尊敬している人が遠くに住んでおり、なかなか直接教えを受けることができないというケースもあるでしょう。以前だったら、諦めるしかなかった事でも、近年ではリモートでセミナーに参加することもできるようになったため、より憧れの人と対面する可能性が増えたとも言えます。念願を叶えて尊敬していた人物と会えることは、人生のいい経験になりますね。
類語や言い換え表現は?
「私淑」の類語には、「師事」「模範」「リスペクト」などがあります。特に、「師事」は「私淑」と意味を混同して使ってしまいやすい言葉なので、この機会に違いをしっかり覚えてみてくださいね。
1:師事
「師事(しじ)」の意味は、以下の通りです。
[名](スル)師として尊敬し、教えを受けること。「著名な陶芸家に―する」
『デジタル大辞泉』(小学館)より引用
「師事」とは、先生として尊敬し、その教えを受けることだとわかりました。先生の門下に入り、師匠と弟子の関係になっている場合に、「私は〇〇先生を師事している」と言います。こちらは直接教えを受けているため、本を読んだりして間接的に師と仰いでいる「私淑」とは異なります。
(例文)
・私は料理家の佐藤先生を師事しています。
・私は師事していた山田門下から独立しました。
2:模範
「模範(もはん)」の意味は、以下の通りです。
《「模」は木型、「範」は竹で作った型》
『デジタル大辞泉』(小学館)より引用
1 見習うべき手本。のり。「―を示す」
2 器物などを作るときに用いるもととなる型。
「黏土の乾かざる内に、―を著(つ)くるものにして」〈中村訳・西国立志編〉
1番の意味が「私淑」の類語となりますね。「私は先生を模範にし、武道に取り組んでいる」というように使います。「模範」には、直接教えを受けているか否かという意味合いは含まれません。シンプルに相手の人柄や技術をお手本としている行為に対して用いられます。
(例文)
・私のクラスの学級委員長は成績優秀で、まさに模範的な人物だ。
・兄の礼儀正しい振る舞いは弟たちの模範となっている。
3:リスペクト
会話の中で時折登場する「リスペクト」は、どのような意味でしょうか?
[名](スル)尊敬すること。敬意を表すこと。価値を認めて心服すること。「彼の音楽を愛し、―する後輩たちが作り上げたカバーアルバム」→ディスリスペクト
『デジタル大辞泉』(小学館)より引用
「リスペクト」は、英語の尊敬を意味する「respect」が由来の外来語です。「私は、アーティストの〇〇さんをリスペクトしてやみません」というように、芸術的な才能や作品に敬意を示す時などにも使われます。

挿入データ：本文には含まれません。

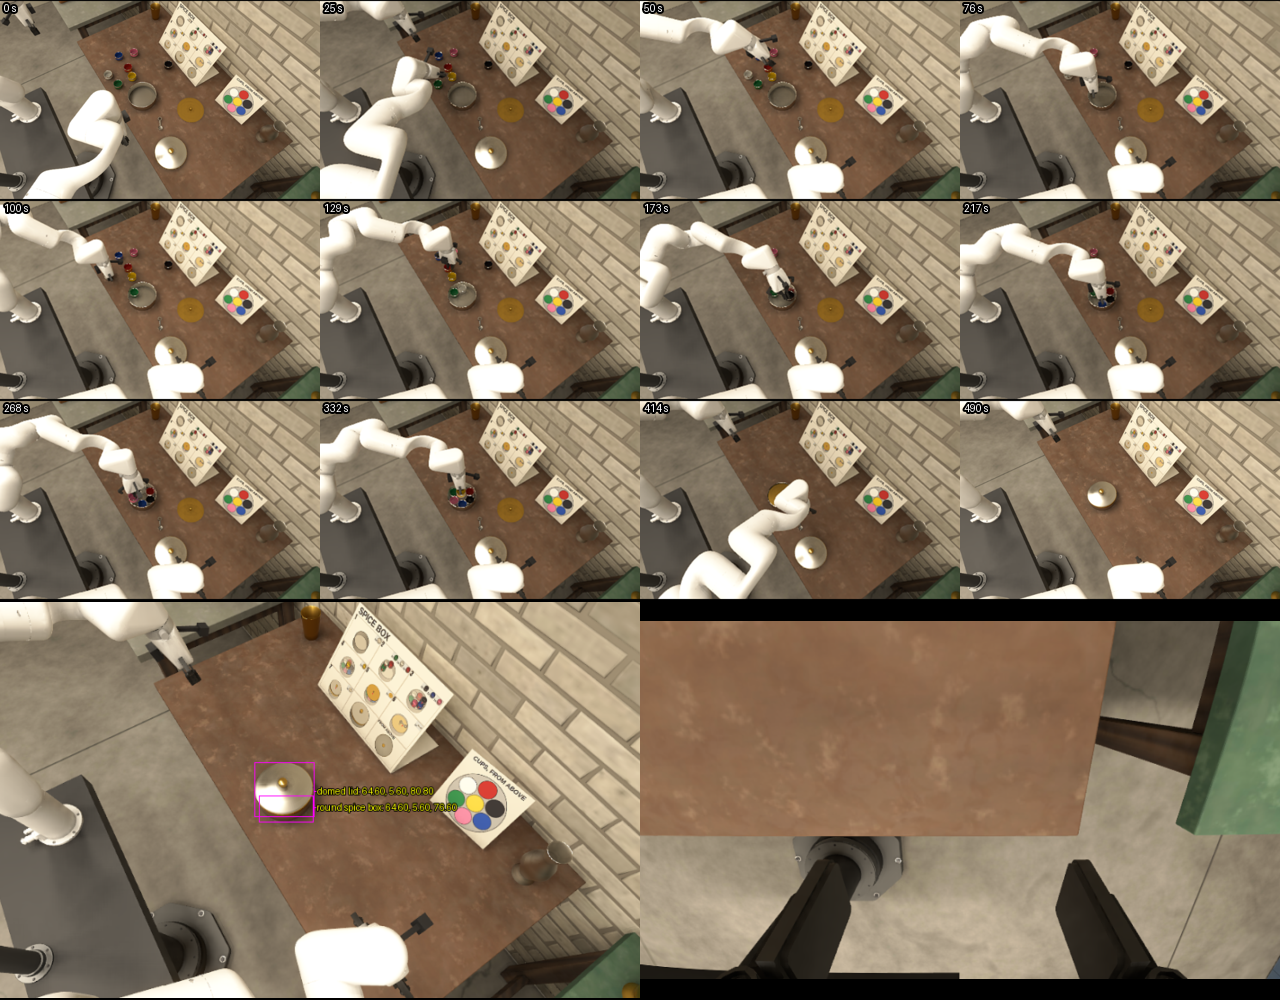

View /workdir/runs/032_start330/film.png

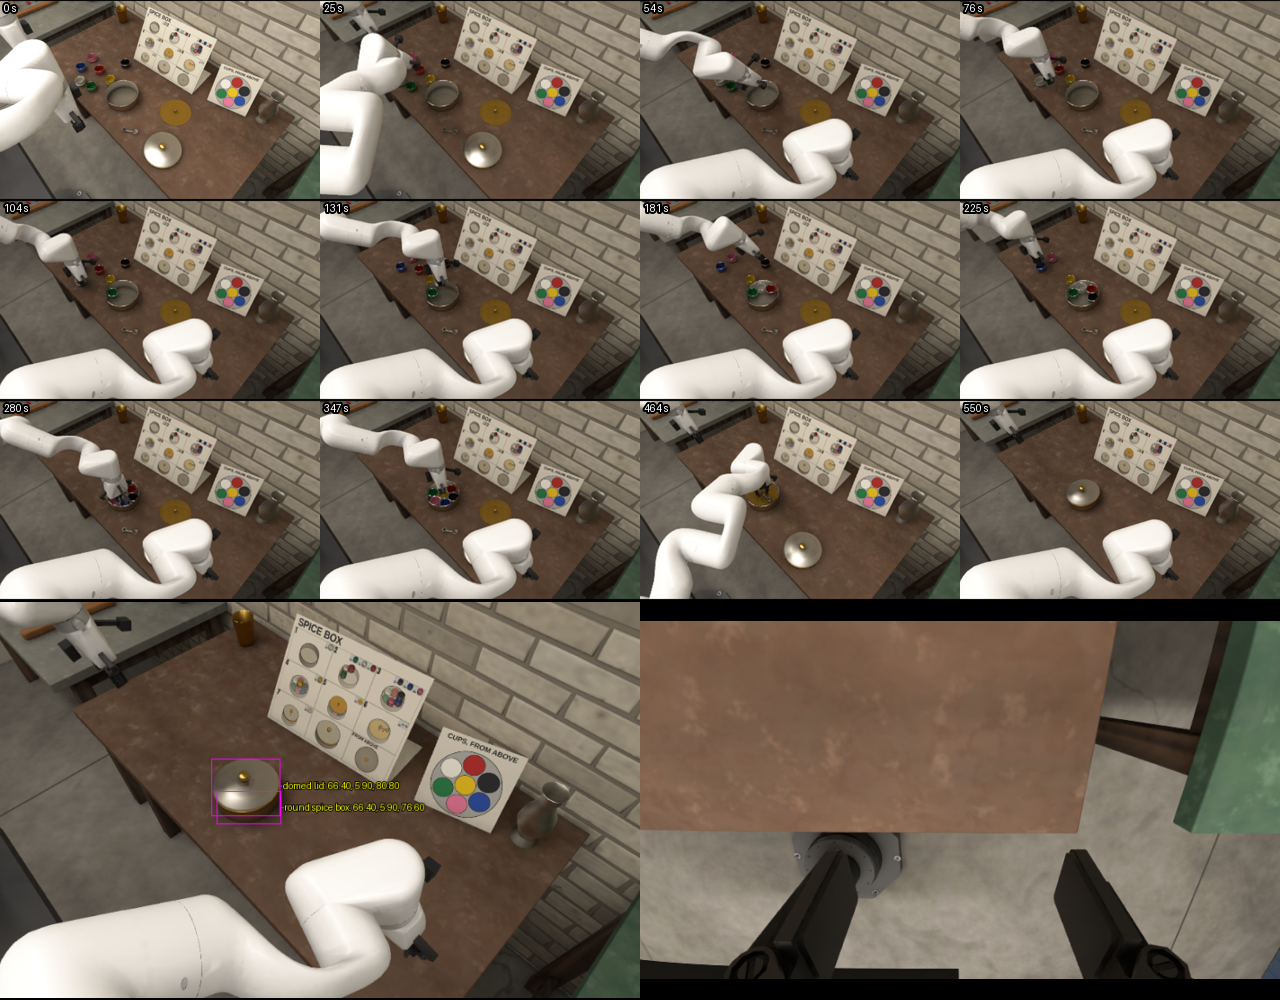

「私淑」や「師事」は、自分の仕事や芸道の師に対して用いられることが一般的であるのに対し、「リスペクト」は必ずしもそうではありません。ただ、相手の生き方や作風に憧れている場合に使われる傾向があります。
英語表現は?
海外のビジネスパーソンと話している時に、影響を受けた人物や指針としている著作についての話題が出ることがあるかもしれません。その場合は、「respect(尊敬する)」や「learn(学ぶ)」「influence of(影響を受ける)」などを使って、気持ちを伝えてみましょう。
(例文)
・As a fellow educator, I respect Helen Keller.(同じ教育者としてヘレンケラーを尊敬します)
・I learned about management philosophy from reading Dragger’s books.(ドラッガーの本を読んで経営哲学を学びました)
・I became interested in management under the influence of Konosuke Matsushita.(松下幸之助の影響で経営に興味を持ちました)
最後に
「私淑」は、「ひそかにその人を師と考えて尊敬し、模範として学ぶこと」。主に、その人の書籍や作品を読んだりして間接的に学ぶことを指します。直接会って教えを受けたり、弟子と師匠の関係になっている場合は、「私淑」ではなく「師事」が適切ですので、正しく使い分けてみてくださいね。